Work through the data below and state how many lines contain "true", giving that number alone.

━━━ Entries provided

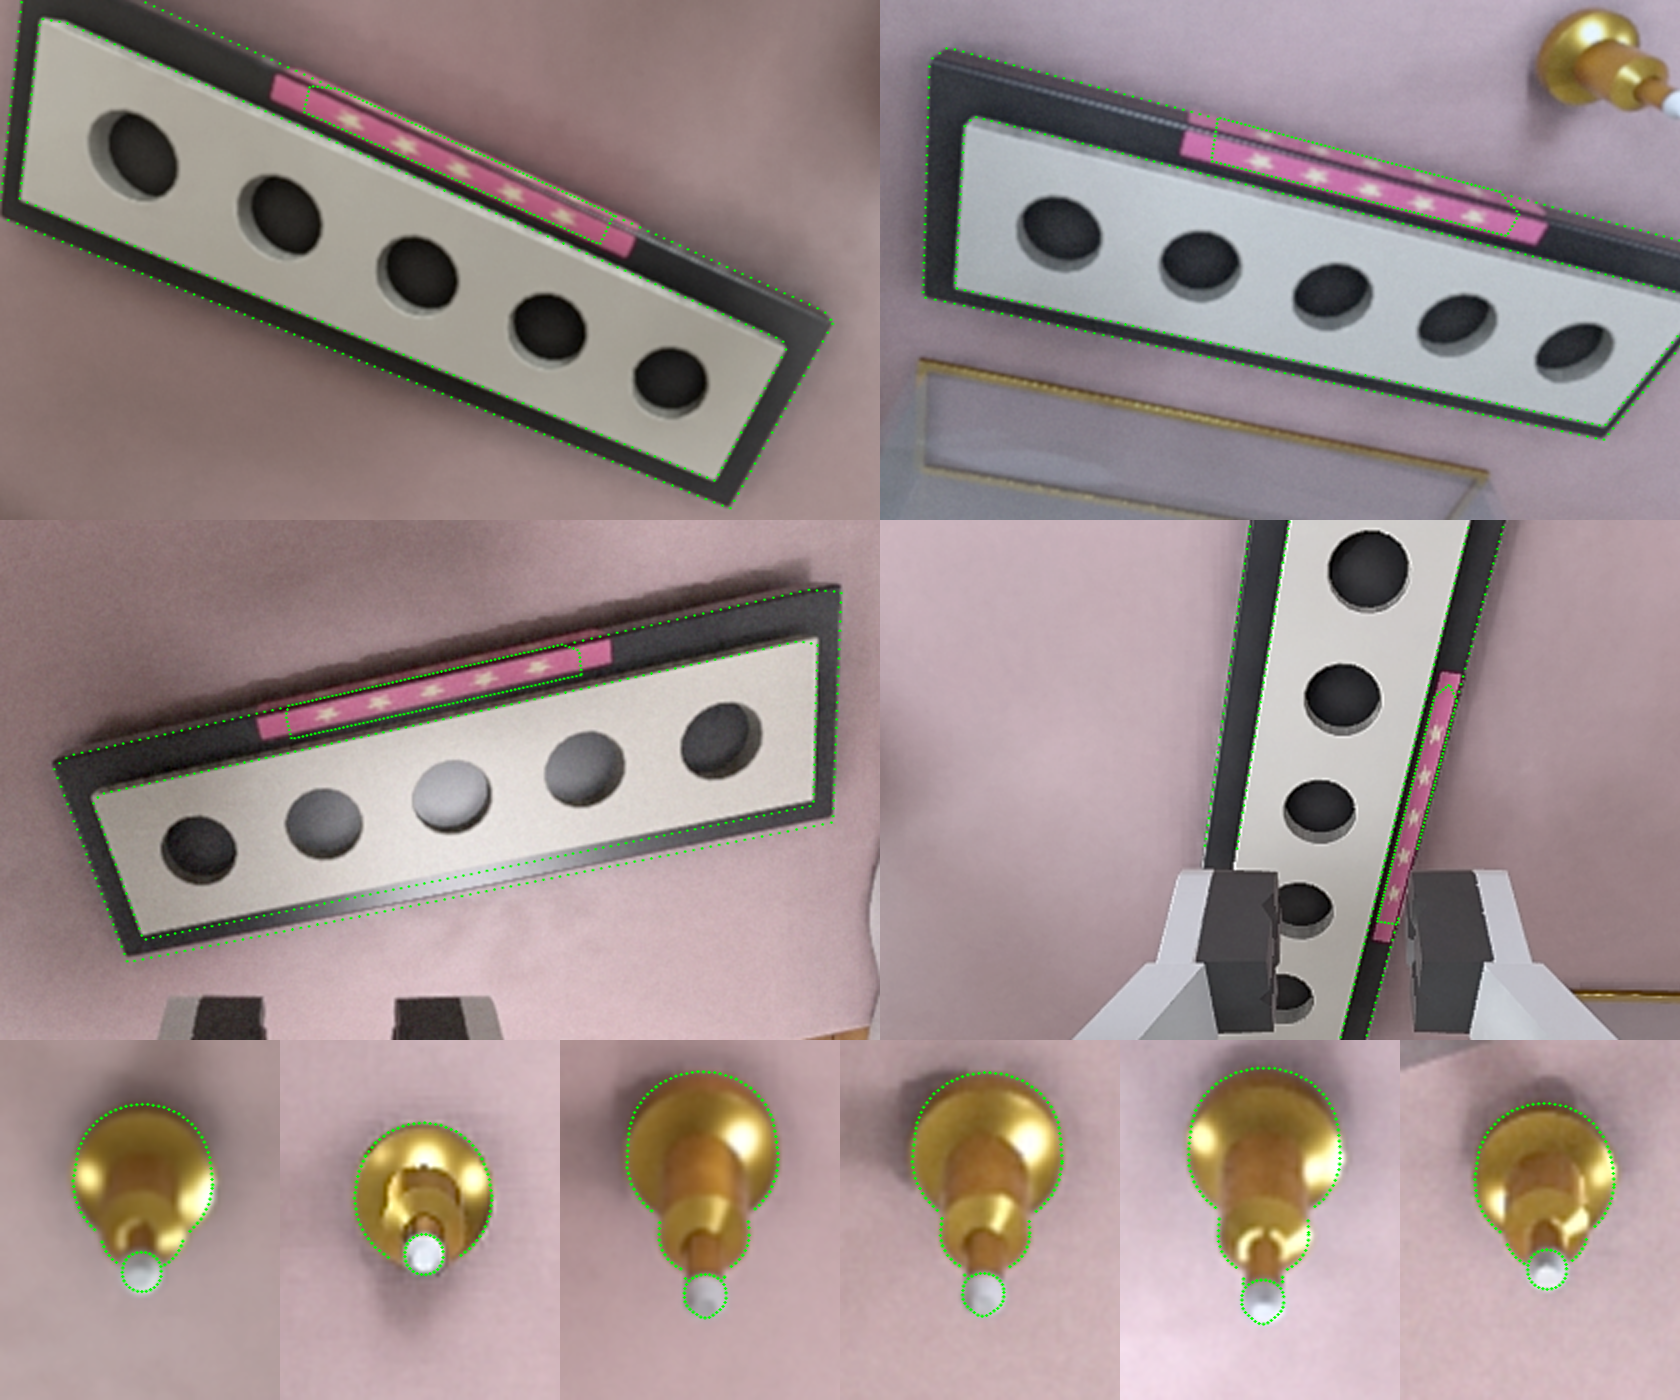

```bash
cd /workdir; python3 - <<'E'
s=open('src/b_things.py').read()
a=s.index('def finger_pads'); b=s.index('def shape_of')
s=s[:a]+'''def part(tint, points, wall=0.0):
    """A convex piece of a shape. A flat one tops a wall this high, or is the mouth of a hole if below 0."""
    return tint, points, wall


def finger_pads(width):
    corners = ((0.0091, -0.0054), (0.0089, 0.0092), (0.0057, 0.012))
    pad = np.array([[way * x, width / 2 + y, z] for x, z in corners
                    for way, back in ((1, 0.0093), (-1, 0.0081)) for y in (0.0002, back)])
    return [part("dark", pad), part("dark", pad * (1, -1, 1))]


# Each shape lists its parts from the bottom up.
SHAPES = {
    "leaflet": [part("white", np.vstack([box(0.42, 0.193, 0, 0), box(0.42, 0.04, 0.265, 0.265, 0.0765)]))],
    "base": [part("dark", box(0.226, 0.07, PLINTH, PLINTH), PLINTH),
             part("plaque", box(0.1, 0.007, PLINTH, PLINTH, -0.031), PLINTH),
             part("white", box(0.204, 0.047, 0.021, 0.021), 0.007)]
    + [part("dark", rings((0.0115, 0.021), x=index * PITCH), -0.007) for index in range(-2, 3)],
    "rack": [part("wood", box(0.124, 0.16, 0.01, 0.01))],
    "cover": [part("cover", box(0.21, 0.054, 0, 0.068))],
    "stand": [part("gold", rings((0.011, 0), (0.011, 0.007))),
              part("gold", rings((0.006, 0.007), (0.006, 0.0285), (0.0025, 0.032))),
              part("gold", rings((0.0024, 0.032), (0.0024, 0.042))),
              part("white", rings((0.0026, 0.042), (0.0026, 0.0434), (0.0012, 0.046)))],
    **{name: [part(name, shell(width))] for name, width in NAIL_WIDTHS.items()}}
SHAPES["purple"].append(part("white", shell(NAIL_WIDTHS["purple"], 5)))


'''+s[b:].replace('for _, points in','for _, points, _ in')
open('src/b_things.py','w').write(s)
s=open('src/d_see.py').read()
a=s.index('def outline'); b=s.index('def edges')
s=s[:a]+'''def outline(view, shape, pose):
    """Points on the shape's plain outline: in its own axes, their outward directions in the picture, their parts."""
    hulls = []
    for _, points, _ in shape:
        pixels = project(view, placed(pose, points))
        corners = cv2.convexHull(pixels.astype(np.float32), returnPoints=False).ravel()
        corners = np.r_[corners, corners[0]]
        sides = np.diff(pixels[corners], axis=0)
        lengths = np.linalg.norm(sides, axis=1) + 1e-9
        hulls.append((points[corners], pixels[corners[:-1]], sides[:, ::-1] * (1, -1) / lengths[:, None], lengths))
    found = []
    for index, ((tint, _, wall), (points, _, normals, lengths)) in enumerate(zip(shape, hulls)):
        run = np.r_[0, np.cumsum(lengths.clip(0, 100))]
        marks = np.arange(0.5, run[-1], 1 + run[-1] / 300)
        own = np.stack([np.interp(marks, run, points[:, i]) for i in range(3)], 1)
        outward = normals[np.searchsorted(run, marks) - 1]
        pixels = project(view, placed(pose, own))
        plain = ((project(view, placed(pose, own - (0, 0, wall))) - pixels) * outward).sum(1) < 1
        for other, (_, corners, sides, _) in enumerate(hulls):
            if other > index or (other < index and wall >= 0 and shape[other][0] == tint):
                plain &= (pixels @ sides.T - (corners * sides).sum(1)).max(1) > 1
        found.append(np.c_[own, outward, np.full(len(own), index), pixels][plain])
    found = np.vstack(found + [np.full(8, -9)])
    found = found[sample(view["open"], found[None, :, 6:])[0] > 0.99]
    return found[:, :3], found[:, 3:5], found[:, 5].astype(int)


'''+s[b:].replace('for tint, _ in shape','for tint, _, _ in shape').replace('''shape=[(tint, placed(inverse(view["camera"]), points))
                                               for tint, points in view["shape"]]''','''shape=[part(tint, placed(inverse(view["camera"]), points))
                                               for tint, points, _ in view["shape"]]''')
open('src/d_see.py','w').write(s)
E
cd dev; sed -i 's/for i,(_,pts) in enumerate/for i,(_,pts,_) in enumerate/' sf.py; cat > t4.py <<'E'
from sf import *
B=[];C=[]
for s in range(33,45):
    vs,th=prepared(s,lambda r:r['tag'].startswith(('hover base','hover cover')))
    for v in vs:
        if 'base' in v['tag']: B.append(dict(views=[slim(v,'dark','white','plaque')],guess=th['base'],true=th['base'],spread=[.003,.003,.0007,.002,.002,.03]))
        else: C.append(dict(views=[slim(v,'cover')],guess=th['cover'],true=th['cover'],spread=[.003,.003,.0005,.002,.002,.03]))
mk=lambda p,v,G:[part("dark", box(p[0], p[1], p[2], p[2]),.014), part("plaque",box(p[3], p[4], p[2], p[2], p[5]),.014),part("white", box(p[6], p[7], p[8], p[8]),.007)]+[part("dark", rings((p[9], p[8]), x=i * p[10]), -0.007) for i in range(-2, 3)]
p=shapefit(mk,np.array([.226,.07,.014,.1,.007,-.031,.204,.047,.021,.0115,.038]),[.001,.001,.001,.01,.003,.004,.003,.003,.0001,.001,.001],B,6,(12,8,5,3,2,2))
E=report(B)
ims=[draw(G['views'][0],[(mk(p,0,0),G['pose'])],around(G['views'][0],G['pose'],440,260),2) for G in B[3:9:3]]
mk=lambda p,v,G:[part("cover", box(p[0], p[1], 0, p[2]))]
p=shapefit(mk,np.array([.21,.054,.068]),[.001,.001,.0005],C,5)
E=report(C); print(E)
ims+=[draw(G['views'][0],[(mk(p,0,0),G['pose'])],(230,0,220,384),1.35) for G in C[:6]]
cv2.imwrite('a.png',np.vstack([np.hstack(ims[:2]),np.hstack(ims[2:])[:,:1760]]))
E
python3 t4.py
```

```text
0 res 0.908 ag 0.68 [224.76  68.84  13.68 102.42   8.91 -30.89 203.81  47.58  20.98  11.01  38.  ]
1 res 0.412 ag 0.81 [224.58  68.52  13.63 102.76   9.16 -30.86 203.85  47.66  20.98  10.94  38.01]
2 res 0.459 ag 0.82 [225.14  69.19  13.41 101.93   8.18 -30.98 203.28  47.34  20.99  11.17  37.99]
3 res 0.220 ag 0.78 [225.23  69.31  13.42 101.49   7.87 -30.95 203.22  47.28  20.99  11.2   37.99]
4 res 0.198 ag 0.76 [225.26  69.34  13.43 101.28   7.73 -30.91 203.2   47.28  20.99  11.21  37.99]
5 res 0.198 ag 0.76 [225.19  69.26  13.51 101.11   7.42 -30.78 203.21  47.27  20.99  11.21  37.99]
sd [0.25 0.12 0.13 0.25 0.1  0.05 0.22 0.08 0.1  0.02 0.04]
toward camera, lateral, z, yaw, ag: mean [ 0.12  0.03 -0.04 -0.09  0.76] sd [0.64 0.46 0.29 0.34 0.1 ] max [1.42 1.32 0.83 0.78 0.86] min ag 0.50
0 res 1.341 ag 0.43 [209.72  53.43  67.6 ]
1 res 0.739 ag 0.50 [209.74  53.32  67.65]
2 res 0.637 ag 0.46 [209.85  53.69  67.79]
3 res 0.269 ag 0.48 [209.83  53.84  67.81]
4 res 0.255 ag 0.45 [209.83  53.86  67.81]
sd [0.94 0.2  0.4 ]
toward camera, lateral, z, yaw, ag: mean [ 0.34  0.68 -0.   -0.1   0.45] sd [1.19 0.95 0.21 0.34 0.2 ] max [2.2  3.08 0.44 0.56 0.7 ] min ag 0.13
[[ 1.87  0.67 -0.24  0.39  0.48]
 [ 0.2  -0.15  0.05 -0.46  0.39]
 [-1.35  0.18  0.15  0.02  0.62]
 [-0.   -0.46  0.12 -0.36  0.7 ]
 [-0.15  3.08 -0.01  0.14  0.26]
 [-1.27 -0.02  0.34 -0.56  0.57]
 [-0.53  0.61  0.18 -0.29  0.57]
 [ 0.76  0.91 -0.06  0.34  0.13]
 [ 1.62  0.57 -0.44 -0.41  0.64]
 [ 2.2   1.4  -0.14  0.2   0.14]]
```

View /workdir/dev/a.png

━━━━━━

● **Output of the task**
2